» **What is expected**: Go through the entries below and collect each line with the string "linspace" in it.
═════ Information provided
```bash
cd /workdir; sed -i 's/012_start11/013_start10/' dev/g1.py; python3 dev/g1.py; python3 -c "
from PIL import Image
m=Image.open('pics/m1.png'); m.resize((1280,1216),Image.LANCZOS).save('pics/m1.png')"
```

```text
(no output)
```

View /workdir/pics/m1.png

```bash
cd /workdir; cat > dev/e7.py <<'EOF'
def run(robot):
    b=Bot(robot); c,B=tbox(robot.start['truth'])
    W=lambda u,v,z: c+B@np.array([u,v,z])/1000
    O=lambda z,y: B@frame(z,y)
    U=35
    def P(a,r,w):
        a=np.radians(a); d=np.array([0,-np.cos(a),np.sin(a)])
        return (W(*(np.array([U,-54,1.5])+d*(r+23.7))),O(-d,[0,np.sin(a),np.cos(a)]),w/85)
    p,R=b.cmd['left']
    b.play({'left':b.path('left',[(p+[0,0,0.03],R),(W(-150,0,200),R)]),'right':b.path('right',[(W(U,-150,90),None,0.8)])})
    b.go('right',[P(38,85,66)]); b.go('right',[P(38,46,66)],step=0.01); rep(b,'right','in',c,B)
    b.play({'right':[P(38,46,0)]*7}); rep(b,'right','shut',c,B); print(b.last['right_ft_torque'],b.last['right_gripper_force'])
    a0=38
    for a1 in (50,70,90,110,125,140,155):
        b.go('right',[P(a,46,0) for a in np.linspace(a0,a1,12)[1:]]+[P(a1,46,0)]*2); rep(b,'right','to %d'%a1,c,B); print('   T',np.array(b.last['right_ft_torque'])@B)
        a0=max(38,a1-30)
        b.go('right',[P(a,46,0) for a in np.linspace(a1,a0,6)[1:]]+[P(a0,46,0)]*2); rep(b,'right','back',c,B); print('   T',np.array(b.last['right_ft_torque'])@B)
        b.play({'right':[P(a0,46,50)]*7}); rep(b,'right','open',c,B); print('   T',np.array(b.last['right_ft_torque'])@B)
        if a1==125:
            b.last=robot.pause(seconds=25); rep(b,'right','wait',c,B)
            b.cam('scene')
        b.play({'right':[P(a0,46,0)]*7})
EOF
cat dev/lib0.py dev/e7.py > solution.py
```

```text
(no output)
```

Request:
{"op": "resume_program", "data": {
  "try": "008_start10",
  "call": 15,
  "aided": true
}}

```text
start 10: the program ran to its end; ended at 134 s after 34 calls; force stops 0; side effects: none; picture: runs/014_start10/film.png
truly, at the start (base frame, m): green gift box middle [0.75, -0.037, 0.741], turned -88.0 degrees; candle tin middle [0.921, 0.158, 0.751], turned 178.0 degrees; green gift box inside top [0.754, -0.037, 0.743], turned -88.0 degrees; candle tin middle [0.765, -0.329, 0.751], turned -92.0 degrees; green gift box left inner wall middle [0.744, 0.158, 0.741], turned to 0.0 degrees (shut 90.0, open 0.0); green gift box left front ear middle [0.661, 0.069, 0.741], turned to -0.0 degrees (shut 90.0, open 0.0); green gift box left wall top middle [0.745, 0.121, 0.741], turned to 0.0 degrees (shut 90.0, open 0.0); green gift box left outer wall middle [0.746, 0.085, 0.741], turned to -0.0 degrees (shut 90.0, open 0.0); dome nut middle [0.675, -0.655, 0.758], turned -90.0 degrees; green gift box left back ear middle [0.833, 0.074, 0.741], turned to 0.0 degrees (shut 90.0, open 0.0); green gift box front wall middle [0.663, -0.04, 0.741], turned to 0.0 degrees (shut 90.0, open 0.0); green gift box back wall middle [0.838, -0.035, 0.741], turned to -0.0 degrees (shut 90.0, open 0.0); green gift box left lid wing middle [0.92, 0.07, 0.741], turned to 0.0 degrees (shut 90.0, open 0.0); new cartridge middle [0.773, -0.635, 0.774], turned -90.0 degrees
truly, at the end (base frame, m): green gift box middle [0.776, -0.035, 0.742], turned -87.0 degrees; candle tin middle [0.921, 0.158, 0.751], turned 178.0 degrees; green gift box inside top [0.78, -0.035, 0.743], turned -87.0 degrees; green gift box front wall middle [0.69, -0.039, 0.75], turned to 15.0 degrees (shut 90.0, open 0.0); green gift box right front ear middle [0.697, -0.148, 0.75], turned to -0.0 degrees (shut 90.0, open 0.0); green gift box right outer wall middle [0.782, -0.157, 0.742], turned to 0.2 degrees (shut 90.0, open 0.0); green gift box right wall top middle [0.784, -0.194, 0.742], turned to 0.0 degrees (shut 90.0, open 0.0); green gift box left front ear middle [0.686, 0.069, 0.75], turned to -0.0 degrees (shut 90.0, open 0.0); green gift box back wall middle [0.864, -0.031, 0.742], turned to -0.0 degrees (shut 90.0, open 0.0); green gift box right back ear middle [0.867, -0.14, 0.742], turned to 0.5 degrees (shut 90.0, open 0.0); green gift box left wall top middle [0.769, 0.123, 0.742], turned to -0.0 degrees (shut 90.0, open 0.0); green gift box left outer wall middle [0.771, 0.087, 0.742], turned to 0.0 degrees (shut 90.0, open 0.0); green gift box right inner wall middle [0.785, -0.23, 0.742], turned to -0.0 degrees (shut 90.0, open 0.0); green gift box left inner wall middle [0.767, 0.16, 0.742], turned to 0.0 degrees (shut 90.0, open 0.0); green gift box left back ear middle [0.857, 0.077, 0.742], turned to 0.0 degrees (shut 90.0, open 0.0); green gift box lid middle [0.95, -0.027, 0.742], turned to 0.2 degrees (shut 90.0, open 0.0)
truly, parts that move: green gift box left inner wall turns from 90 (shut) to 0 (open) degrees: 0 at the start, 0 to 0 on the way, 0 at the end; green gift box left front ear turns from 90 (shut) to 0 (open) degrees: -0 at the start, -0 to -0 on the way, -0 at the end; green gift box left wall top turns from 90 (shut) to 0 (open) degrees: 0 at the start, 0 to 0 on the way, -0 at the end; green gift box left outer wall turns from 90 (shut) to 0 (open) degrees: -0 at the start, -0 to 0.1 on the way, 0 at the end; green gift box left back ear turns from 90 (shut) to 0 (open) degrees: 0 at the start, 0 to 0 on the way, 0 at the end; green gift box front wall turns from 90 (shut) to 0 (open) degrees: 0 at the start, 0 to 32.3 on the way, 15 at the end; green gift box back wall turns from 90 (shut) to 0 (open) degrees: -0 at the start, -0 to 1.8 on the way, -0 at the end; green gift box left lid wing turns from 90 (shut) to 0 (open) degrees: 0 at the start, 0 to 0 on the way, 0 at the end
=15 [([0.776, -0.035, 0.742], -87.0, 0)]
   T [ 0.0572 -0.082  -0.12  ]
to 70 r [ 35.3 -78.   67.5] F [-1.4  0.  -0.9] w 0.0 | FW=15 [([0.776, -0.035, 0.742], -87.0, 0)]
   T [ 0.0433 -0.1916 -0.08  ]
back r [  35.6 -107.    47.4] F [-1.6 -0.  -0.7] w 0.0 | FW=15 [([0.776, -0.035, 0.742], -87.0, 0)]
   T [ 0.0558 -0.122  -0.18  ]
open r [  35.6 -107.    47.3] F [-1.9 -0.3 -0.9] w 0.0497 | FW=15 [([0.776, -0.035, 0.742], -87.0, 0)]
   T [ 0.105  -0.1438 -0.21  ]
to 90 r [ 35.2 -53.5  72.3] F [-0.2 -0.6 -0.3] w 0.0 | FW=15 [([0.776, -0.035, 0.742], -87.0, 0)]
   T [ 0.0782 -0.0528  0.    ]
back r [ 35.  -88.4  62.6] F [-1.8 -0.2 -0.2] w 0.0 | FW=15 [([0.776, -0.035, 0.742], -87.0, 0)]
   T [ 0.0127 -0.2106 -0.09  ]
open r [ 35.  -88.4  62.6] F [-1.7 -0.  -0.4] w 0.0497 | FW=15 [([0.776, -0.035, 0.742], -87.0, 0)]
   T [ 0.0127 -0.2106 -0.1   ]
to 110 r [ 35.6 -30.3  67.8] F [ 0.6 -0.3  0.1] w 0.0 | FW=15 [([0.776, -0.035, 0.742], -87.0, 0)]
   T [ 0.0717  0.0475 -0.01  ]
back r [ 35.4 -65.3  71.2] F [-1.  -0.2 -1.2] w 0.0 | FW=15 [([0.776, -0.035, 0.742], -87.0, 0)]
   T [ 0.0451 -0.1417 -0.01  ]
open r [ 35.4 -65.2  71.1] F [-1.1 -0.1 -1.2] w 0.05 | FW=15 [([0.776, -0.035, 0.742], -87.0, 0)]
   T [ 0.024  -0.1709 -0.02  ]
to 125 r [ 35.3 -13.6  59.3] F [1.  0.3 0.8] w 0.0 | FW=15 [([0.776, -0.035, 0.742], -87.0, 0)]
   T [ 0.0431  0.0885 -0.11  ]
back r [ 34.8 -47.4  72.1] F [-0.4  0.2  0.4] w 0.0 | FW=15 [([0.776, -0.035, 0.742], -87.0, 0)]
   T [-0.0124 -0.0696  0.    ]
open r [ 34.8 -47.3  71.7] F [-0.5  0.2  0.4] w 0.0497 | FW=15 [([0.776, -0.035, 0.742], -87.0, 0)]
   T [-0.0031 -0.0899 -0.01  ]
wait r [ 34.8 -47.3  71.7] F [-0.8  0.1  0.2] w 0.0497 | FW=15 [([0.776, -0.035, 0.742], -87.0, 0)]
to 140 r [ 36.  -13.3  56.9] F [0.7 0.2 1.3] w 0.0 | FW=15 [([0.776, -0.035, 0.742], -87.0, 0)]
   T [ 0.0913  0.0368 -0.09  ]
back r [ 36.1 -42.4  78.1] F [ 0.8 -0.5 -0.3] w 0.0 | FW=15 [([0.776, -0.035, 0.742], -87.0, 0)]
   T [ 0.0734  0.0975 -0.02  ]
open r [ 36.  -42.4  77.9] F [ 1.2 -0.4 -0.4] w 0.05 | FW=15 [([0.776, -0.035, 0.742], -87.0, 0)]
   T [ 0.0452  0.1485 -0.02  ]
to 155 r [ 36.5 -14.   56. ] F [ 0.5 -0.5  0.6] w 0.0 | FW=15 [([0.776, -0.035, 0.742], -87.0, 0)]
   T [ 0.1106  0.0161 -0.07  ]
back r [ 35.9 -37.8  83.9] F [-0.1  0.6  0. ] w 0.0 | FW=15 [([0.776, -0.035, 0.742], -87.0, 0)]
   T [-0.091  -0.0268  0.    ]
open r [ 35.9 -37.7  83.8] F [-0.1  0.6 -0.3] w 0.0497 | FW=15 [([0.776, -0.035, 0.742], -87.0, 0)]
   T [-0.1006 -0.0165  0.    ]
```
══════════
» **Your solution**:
        b.go('right',[P(a,46,0) for a in np.linspace(a0,a1,12)[1:]]+[P(a1,46,0)]*2); rep(b,'right','to %d'%a1,c,B); print('   T',np.array(b.last['right_ft_torque'])@B)
        b.go('right',[P(a,46,0) for a in np.linspace(a1,a0,6)[1:]]+[P(a0,46,0)]*2); rep(b,'right','back',c,B); print('   T',np.array(b.last['right_ft_torque'])@B)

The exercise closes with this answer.